Don’t use test scores to judge teacher quality
The Massachusetts Senate passed a bill repealing the mandate to use test scores in evaluating teacher quality. The approval of the House is needed to enact the bill. The Legislature should act promptly to endorse this bill. Test-based teacher evaluation has been discredited everywhere it has been tried and has been rejected by knowledgeable scholars. Massachusetts should abandon this harmful policy (as Oklahoma, Hawaii, and Houston recently did). The public needs to learn more about why this policy consistently fails.
The idea that teachers should be evaluated by the test scores of their students was a central tenet in former Secretary of Education Arne Duncan’s Race to the Top program. Massachusetts won a federal grant of $250 million in 2011 and agreed to follow Duncan’s wishes, including this untried method of evaluating teachers. The US Department of Education handed out $5 billion to states to promote test-based evaluation and privately managed charter schools. In addition, the Gates Foundation gave away hundreds of millions of dollars to five urban districts to use test scores to evaluate teachers.
Evaluating teachers by test scores has not raised scores significantly anywhere. Good teachers have been fired by this flawed method. A New York judge ruled this method “arbitrary and capricious” after one of the state’s best teachers was judged ineffective.
Test-based evaluation has demoralized teachers because they know it is unfair to judge them by student scores. Many believe it has contributed to a growing national teacher shortage and declining enrollments in teacher education programs.
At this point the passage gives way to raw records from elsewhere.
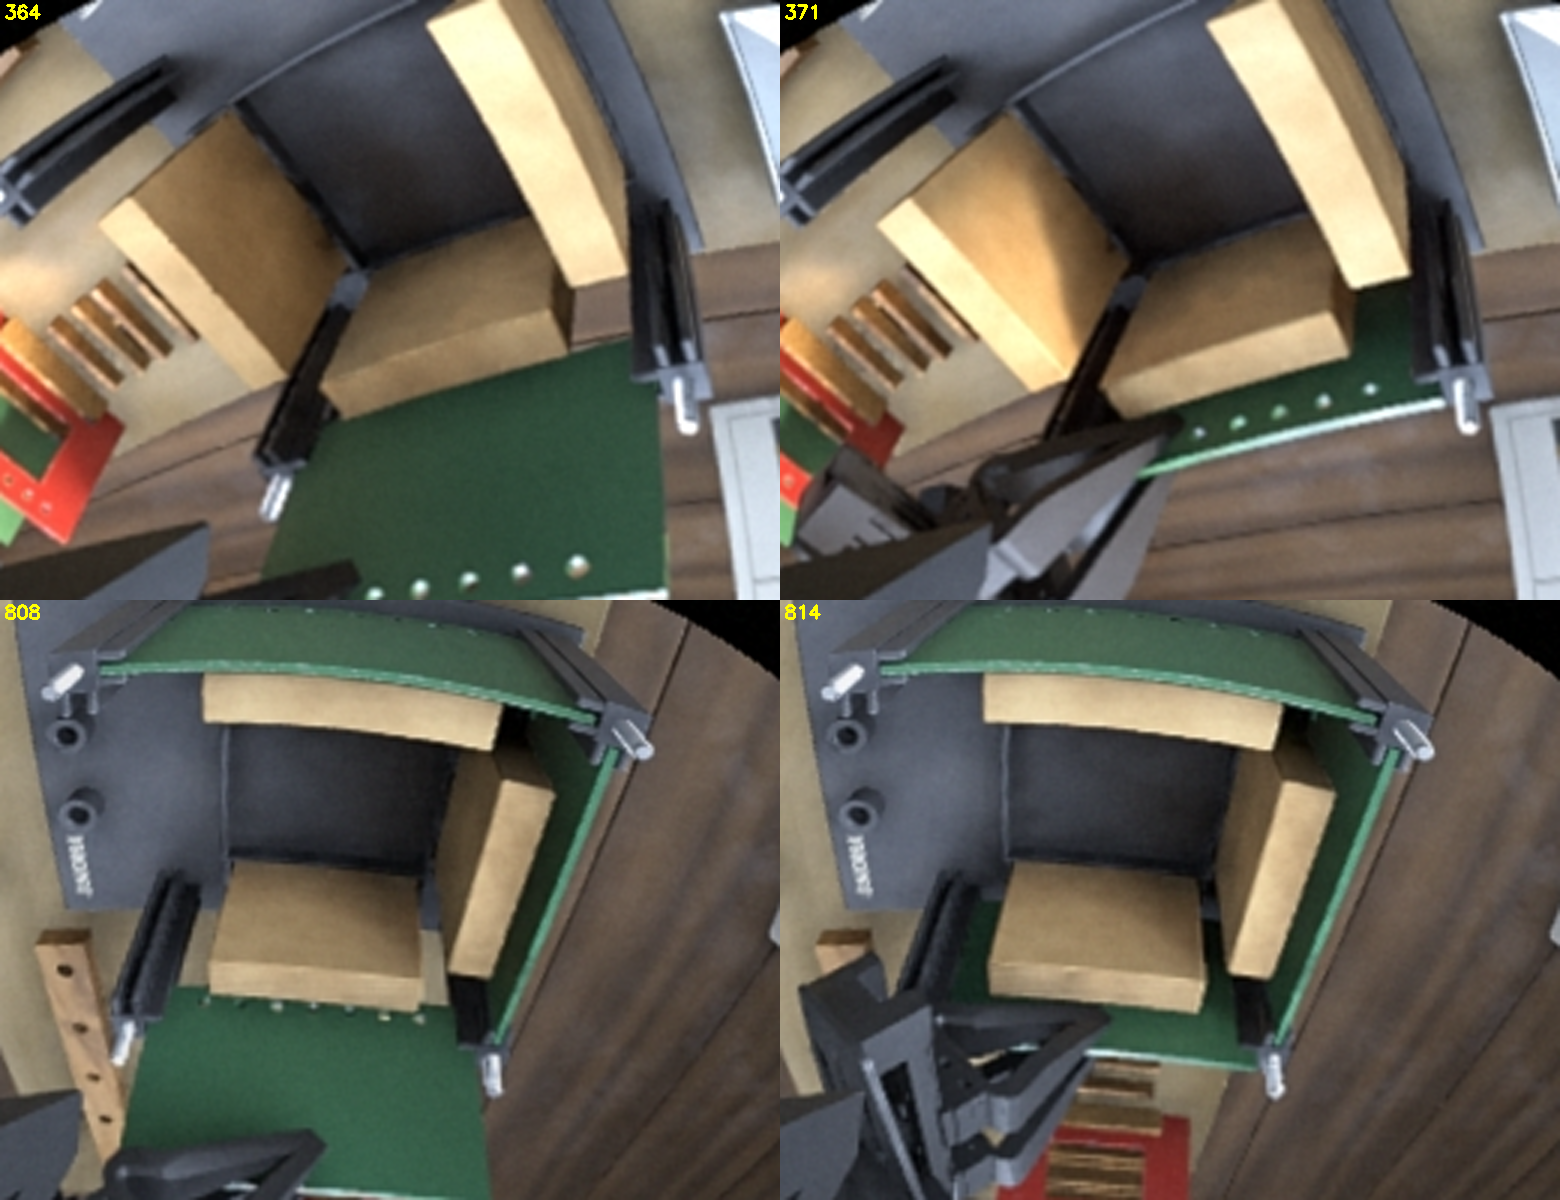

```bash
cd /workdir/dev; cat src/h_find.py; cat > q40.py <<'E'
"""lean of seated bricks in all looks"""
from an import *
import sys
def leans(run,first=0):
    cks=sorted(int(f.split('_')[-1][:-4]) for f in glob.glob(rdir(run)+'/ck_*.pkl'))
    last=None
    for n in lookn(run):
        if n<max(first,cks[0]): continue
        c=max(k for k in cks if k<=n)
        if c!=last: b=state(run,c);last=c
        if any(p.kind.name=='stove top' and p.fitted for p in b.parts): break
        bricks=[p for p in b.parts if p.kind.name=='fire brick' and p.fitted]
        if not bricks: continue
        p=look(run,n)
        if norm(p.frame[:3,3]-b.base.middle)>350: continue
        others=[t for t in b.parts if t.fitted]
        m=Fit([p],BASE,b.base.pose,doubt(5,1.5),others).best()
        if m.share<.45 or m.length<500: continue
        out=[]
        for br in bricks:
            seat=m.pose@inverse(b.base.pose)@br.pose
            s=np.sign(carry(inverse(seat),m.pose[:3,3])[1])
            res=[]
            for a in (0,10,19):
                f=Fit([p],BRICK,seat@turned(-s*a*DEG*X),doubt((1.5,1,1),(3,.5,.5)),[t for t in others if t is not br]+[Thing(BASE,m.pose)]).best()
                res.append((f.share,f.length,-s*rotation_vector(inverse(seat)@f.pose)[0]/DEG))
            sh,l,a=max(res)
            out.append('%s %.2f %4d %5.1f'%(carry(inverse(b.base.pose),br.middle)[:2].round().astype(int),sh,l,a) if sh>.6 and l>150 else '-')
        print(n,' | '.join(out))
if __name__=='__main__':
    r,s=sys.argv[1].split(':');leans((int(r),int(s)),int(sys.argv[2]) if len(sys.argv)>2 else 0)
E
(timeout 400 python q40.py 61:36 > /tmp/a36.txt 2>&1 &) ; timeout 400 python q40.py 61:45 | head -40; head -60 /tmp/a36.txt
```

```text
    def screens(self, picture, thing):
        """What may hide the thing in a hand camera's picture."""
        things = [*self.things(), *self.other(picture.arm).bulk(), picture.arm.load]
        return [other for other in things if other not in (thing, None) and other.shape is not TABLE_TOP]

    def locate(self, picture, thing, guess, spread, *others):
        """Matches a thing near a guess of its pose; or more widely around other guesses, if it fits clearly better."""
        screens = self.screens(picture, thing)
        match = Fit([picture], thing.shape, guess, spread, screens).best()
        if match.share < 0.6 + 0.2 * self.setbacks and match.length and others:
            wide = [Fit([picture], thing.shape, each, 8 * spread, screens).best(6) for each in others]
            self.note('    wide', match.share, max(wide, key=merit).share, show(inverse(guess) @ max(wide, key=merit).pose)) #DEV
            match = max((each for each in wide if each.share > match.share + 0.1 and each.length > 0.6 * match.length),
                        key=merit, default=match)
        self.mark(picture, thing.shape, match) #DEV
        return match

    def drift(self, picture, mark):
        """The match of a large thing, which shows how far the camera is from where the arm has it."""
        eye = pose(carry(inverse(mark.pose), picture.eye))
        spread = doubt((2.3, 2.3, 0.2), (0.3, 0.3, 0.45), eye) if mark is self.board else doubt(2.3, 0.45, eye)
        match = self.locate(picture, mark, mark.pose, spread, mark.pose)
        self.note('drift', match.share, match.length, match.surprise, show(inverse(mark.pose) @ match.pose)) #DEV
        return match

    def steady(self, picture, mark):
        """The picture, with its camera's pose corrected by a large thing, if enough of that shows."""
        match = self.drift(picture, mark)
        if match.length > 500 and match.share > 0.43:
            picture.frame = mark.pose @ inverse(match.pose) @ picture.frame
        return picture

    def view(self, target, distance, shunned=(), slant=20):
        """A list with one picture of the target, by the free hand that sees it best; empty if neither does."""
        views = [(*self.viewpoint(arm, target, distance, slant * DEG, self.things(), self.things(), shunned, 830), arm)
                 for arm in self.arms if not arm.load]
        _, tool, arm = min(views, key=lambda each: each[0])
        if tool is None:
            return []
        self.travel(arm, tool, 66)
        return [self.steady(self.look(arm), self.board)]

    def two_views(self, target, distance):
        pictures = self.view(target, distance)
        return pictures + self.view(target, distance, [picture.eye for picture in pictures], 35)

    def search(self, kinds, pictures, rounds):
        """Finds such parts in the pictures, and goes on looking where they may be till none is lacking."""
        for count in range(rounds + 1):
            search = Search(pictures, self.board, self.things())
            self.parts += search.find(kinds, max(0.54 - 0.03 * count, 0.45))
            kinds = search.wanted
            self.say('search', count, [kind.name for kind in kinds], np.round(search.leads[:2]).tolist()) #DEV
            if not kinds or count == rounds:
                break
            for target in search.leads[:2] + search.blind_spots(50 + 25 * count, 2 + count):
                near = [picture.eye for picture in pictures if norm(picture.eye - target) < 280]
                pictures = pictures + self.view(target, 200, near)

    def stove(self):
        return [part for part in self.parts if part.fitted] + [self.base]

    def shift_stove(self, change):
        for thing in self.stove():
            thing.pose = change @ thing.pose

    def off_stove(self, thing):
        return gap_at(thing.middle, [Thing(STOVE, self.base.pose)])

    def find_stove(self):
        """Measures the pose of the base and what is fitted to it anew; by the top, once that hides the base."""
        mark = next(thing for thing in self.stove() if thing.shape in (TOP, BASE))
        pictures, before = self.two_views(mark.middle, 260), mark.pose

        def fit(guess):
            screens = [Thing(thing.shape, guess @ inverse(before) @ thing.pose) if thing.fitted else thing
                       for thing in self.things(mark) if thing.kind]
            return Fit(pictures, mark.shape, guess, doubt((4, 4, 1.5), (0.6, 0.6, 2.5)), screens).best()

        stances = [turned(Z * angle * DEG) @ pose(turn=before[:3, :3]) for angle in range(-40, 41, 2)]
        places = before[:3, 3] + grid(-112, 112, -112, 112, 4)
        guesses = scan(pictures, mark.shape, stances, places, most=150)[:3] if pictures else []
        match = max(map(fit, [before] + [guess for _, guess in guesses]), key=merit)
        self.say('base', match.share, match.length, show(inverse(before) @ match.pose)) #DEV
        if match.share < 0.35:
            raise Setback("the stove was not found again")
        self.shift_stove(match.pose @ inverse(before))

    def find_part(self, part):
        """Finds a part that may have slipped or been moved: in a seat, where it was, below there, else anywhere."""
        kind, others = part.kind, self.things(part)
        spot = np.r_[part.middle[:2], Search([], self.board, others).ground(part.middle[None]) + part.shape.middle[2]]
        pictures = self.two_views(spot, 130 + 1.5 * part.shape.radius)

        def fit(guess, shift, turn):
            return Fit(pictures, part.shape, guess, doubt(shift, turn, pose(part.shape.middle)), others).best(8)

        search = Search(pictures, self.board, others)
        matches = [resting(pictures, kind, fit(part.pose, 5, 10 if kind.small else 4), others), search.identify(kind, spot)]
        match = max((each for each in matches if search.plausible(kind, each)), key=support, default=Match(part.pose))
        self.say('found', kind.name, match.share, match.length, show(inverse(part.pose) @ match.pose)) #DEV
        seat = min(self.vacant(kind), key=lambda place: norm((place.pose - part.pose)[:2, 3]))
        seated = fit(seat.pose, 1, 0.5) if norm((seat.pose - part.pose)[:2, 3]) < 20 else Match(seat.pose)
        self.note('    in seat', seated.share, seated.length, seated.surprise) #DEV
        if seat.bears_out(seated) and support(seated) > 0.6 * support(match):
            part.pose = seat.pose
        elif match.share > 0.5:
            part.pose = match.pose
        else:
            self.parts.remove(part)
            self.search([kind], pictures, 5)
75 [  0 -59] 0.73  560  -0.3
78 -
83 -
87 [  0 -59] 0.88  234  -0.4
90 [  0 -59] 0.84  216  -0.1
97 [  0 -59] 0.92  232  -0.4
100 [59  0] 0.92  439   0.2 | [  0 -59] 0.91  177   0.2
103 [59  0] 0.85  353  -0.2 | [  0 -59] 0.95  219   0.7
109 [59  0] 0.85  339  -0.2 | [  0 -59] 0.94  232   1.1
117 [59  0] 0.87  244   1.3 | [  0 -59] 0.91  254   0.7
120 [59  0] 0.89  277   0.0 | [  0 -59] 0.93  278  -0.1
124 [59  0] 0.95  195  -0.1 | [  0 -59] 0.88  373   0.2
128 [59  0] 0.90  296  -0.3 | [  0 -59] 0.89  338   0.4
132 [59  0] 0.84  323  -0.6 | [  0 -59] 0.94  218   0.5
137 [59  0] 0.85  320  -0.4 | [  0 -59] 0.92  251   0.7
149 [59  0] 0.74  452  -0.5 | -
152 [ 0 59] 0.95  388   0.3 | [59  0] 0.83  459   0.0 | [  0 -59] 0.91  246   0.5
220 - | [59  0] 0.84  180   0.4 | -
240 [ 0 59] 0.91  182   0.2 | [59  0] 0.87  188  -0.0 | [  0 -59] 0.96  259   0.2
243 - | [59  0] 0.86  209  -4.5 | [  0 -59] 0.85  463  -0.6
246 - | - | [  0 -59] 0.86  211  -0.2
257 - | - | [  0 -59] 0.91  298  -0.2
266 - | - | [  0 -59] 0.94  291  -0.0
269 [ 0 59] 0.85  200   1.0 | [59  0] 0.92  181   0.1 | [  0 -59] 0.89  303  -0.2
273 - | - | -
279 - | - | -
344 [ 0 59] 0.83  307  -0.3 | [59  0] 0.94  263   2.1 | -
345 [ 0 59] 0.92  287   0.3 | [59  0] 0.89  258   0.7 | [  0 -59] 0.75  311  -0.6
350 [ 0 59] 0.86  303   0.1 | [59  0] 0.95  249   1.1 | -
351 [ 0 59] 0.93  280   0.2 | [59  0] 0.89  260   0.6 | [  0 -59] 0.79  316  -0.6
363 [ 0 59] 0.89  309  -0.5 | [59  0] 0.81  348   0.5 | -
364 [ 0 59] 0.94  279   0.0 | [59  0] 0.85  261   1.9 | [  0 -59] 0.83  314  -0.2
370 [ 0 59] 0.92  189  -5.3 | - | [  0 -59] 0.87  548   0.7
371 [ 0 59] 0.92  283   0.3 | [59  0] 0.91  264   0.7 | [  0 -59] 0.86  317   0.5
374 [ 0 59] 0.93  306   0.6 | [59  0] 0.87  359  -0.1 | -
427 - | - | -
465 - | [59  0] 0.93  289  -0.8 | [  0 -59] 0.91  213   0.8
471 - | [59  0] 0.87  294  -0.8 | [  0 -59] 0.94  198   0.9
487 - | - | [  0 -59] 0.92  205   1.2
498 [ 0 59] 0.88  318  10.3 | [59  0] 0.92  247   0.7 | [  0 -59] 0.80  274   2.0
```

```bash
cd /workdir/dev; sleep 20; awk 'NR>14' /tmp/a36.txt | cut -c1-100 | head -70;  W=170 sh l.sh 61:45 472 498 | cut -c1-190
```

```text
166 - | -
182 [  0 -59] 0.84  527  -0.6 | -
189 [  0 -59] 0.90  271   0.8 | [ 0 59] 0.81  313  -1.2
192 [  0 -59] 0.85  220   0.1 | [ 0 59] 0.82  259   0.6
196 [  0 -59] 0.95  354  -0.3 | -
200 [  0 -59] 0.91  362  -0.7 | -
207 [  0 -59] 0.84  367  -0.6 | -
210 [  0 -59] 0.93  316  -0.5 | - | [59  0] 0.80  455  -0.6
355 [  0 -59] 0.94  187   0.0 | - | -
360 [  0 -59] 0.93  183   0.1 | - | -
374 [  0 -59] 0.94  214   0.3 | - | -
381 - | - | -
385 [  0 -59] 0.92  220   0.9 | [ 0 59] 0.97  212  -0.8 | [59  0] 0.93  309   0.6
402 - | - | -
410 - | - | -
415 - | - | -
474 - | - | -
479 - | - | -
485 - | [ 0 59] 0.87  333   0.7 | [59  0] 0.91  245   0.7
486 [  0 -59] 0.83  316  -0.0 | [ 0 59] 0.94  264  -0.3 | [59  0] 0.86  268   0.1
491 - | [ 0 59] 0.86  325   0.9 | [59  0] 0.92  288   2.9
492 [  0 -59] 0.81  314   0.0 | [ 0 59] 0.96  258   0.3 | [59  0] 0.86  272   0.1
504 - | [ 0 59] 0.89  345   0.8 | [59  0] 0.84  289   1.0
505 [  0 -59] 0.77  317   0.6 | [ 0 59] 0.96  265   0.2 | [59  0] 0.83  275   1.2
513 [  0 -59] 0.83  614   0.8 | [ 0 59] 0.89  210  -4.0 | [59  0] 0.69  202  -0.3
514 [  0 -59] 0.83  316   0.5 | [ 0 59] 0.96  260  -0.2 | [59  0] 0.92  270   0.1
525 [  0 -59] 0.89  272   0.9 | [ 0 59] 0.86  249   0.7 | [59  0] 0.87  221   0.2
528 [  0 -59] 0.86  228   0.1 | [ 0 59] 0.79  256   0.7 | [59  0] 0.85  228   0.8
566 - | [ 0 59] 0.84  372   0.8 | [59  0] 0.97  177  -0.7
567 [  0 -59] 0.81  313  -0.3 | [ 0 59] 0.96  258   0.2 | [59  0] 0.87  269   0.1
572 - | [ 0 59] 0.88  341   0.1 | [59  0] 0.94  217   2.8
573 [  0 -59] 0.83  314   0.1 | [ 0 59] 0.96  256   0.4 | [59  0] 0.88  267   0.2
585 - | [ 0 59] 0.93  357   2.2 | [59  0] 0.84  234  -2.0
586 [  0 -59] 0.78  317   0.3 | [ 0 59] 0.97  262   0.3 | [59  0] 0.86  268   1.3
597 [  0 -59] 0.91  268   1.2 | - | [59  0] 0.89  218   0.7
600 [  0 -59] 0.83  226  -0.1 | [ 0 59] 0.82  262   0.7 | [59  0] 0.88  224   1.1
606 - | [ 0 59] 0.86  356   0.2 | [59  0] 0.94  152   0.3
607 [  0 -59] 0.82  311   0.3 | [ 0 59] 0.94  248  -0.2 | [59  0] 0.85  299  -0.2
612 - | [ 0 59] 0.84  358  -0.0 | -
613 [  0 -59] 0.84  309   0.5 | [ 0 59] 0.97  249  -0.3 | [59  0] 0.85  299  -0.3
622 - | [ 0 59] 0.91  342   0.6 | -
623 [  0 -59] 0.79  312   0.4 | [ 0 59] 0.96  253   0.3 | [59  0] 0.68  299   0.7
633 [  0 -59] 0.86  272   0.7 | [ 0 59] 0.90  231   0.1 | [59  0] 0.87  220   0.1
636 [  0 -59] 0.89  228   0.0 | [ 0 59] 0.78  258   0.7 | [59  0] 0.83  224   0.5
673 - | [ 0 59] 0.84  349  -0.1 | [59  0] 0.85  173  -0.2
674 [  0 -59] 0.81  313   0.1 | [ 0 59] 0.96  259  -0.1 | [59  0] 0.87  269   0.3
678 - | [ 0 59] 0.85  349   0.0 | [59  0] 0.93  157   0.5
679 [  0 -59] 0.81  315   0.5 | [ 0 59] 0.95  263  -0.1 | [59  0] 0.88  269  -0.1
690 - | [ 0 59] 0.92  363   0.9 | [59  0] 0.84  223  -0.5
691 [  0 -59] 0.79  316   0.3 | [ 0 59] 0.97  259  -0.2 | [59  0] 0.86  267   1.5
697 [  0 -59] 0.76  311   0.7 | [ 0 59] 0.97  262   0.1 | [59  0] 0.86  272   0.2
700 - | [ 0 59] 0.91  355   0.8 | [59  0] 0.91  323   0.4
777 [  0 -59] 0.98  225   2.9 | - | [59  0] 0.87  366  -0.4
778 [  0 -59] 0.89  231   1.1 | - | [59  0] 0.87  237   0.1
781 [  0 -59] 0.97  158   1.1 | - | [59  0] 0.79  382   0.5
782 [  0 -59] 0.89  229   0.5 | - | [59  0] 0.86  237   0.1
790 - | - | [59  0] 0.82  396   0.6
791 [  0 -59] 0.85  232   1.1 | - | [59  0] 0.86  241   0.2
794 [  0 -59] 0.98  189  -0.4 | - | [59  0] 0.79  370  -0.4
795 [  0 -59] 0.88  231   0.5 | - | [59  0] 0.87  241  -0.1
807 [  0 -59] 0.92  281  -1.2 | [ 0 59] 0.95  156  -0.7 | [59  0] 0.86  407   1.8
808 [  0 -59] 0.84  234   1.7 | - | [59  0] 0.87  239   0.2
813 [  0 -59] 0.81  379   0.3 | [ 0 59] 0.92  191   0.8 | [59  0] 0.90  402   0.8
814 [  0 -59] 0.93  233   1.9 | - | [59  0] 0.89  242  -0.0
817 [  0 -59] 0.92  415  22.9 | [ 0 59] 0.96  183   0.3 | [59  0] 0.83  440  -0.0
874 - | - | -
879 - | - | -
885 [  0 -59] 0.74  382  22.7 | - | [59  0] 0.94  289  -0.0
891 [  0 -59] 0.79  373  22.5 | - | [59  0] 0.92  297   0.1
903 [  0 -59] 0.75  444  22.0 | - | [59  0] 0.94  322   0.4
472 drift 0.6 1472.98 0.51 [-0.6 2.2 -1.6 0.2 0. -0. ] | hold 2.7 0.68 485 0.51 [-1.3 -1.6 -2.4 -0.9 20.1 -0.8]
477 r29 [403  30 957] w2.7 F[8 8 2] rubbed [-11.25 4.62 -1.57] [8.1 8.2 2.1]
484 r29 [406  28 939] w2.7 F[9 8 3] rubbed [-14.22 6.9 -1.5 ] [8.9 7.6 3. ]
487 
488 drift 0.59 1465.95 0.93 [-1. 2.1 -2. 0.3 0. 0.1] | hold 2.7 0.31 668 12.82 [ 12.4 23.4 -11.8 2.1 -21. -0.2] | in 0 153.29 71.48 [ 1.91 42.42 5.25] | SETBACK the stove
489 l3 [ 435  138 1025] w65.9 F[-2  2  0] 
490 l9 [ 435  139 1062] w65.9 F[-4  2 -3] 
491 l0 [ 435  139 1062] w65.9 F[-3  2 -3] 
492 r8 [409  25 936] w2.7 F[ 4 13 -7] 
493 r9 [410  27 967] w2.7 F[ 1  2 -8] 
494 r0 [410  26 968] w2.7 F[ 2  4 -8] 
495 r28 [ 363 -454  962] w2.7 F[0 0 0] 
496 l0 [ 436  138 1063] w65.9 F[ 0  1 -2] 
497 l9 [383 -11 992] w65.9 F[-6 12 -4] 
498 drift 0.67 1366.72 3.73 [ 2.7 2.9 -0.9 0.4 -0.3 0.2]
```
A major problem with test-based evaluation is that students are not randomly assigned. Teachers in affluent suburbs may get higher scores year after year, while teachers in urban districts enrolling many high-need students will not see big test score gains. Teachers of English-language learners, teachers of students with cognitive disabilities, and teachers of children who live in poverty are unlikely to see big test score gains, even though they are as good or even better than their peers in the suburbs. Even teachers of the gifted are unlikely to see big test score gains, because their students already have such high scores. Test scores are a measure of class composition, not teacher quality.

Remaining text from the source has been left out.